The reduction of a banded matrix to bidiagonal form is a critical step in the calculation of Singular Values, a cornerstone of scientific computing and AI. Although inherently parallel, this step has traditionally been considered unsuitable for GPUs due to its memory-bound nature. However, recent advances in GPU architectures, such as increased L1 memory per Streaming Multiprocessor or Compute Unit and larger L2 caches, have shifted this paradigm. In this work, we present the first GPU-accelerated algorithm for reducing a banded matrix to bidiagonal form, integrated into open-source software package NextLA$.$jl. Our algorithm builds on prior multicore CPU cache-efficient bulge chasing methods, adapted to modern GPU architecture to optimize throughput. Leveraging Julia's high-level array abstractions and KernelAbstractions, we implement a single function that is both hardware-agnostic and data-precision-aware, running efficiently across NVIDIA, AMD, Intel, and Apple Metal GPUs. We develop a hardware-aware performance model to guide tuning and identify key hyperparameters that govern optimal GPU performance for memory-bound workloads. We show that such workloads, when carefully optimized, can achieve substantial speed-ups on modern GPUs: our implementation outperforms multithreaded CPU libraries PLASMA and SLATE starting from matrix sizes as small as 1024 x 1024, and achieves over 100x speed-up on 32k x 32k matrices. Moreover, the algorithm's performance scales linearly with the matrix bandwidth, enabling efficient reduction of matrices with larger bandwidths - previously considered impractical.
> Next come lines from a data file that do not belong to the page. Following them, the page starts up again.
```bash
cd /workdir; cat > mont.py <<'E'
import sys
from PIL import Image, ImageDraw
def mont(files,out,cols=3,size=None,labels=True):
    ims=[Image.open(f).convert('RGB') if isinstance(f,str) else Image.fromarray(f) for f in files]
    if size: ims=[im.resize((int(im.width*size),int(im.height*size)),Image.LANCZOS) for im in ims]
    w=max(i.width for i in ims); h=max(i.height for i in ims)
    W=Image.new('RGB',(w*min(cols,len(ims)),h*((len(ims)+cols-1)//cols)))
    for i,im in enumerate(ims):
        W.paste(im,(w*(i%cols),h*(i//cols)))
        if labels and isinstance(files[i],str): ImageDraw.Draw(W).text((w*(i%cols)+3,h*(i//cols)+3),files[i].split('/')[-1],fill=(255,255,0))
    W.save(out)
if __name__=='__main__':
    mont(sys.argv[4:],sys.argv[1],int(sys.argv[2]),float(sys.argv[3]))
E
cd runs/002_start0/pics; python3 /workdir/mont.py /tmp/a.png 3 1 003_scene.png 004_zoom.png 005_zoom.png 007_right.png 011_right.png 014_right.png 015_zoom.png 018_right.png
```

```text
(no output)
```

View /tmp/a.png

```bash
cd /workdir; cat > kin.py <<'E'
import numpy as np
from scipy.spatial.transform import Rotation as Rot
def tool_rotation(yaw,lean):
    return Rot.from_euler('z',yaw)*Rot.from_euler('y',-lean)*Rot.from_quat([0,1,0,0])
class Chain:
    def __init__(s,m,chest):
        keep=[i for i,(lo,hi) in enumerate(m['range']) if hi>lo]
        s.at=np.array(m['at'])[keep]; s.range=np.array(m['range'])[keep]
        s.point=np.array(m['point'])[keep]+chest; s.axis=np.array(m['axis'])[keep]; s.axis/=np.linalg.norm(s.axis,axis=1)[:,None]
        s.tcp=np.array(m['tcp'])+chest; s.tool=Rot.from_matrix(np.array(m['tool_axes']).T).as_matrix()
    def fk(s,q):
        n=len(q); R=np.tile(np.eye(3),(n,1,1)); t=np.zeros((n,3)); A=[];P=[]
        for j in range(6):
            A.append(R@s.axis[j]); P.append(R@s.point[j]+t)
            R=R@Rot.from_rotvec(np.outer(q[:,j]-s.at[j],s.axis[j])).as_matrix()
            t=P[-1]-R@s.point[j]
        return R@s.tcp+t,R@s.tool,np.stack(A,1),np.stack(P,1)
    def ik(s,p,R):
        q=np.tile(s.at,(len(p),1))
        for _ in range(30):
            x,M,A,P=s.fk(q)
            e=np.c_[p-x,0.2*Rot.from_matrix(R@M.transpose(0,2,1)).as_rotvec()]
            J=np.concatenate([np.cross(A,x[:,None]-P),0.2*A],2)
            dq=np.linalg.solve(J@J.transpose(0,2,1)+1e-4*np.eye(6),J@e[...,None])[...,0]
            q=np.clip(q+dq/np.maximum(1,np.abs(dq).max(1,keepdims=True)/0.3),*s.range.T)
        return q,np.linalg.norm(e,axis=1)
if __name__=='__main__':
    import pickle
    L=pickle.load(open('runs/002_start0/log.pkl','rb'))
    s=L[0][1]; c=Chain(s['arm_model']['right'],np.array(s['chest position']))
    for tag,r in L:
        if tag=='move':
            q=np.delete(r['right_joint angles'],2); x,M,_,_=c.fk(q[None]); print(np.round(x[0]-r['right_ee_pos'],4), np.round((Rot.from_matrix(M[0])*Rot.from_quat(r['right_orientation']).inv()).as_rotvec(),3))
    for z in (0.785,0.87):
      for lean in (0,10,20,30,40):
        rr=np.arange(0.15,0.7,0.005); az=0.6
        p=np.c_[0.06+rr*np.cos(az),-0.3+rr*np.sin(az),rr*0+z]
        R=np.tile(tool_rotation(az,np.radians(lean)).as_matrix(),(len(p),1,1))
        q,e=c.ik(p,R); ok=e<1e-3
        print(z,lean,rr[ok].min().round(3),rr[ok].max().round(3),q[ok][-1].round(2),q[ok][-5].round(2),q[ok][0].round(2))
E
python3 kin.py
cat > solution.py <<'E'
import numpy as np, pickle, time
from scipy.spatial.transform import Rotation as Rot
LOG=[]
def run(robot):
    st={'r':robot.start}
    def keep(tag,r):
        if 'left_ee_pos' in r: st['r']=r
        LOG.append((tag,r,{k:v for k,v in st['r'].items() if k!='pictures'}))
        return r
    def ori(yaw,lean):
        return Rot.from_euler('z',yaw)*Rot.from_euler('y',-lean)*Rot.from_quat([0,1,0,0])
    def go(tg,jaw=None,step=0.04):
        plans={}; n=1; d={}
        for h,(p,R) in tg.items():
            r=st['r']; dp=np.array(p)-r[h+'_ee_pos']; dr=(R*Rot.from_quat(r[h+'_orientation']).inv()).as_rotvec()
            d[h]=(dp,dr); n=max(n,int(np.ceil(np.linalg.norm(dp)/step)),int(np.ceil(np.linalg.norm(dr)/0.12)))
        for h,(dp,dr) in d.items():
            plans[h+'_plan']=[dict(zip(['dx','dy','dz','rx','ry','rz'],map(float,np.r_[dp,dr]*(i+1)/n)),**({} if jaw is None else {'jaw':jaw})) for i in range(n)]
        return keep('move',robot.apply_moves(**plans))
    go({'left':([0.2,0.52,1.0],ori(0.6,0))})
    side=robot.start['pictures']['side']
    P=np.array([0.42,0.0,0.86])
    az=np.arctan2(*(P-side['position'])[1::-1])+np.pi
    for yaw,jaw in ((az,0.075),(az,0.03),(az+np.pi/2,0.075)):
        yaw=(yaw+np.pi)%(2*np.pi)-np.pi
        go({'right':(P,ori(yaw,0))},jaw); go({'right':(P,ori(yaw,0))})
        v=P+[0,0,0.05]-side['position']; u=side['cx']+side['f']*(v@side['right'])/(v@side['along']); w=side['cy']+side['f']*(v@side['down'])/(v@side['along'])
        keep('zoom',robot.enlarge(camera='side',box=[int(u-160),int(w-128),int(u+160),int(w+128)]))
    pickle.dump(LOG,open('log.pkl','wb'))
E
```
翻译：将带状矩阵约化为双对角形式是计算奇异值的关键步骤，而奇异值计算是科学计算与人工智能的基石。尽管该步骤本质上是并行的，但由于其内存受限的特性，传统上被认为不适合在GPU上执行。然而，GPU架构的最新进展，例如每个流式多处理器或计算单元增加的L1内存以及更大的L2缓存，已经改变了这一范式。本文提出了首个用于将带状矩阵约化为双对角形式的GPU加速算法，并集成到开源软件包NextLA.jl中。我们的算法建立在先前多核CPU缓存高效凸点追逐方法的基础上，针对现代GPU架构进行适配以优化吞吐量。利用Julia的高级数组抽象和KernelAbstractions，我们实现了一个同时具备硬件无关性和数据精度感知的单一函数，可在NVIDIA、AMD、Intel及Apple Metal GPU上高效运行。我们开发了一个硬件感知性能模型来指导调优，并识别出决定内存受限工作负载在GPU上最优性能的关键超参数。研究表明，经过精心优化，此类工作负载在现代GPU上能实现显著的加速：我们的实现在矩阵尺寸小至1024 x 1024时即超越多线程CPU库PLASMA和SLATE，并在32k x 32k矩阵上实现超过100倍的加速。此外，算法性能随矩阵带宽线性扩展，使得更大带宽矩阵的高效约化成为可能——这在以往被认为是不切实际的。